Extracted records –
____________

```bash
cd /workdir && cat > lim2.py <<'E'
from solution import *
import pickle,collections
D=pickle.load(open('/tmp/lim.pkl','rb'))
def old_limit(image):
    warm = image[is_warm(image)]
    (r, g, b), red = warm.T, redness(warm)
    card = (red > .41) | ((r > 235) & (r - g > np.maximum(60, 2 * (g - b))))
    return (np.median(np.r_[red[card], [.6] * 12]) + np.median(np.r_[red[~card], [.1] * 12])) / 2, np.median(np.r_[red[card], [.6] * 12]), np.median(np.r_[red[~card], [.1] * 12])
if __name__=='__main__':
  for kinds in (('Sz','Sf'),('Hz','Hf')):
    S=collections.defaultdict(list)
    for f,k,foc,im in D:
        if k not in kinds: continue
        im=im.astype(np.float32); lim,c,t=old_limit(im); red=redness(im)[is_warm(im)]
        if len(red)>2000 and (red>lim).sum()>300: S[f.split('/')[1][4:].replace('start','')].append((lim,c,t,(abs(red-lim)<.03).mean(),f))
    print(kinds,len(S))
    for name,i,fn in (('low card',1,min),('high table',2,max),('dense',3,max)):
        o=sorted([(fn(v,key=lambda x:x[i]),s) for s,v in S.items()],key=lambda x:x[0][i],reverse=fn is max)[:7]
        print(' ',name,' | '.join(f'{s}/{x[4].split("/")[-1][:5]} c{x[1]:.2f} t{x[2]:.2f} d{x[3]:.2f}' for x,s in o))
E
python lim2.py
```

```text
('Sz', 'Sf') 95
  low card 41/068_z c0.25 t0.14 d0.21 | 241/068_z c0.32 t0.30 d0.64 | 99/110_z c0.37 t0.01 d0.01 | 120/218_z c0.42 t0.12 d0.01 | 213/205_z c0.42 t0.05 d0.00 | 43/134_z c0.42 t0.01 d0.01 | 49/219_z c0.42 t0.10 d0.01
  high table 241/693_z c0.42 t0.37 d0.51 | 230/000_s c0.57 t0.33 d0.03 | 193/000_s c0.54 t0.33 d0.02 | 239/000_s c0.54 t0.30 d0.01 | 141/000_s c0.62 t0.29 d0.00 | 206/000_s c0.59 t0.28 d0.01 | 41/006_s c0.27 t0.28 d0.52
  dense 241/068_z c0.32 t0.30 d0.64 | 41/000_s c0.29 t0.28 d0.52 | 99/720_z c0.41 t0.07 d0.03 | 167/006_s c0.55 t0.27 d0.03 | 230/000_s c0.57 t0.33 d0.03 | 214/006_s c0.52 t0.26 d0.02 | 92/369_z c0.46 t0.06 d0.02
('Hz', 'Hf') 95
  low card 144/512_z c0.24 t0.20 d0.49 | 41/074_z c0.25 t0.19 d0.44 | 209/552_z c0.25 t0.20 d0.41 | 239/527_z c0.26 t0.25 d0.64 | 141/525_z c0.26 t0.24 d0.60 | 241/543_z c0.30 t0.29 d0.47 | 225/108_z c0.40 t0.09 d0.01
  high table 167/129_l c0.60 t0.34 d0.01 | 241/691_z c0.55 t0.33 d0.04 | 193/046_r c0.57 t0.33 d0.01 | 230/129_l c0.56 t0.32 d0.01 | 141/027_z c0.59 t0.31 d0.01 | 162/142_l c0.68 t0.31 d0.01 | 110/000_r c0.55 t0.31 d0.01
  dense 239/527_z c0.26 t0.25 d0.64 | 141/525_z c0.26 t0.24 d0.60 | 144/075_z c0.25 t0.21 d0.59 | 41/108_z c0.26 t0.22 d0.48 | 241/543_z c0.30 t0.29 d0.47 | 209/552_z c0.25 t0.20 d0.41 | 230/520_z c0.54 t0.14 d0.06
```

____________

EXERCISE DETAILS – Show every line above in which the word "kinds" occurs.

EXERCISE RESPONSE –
  for kinds in (('Sz','Sf'),('Hz','Hf')):
        if k not in kinds: continue
    print(kinds,len(S))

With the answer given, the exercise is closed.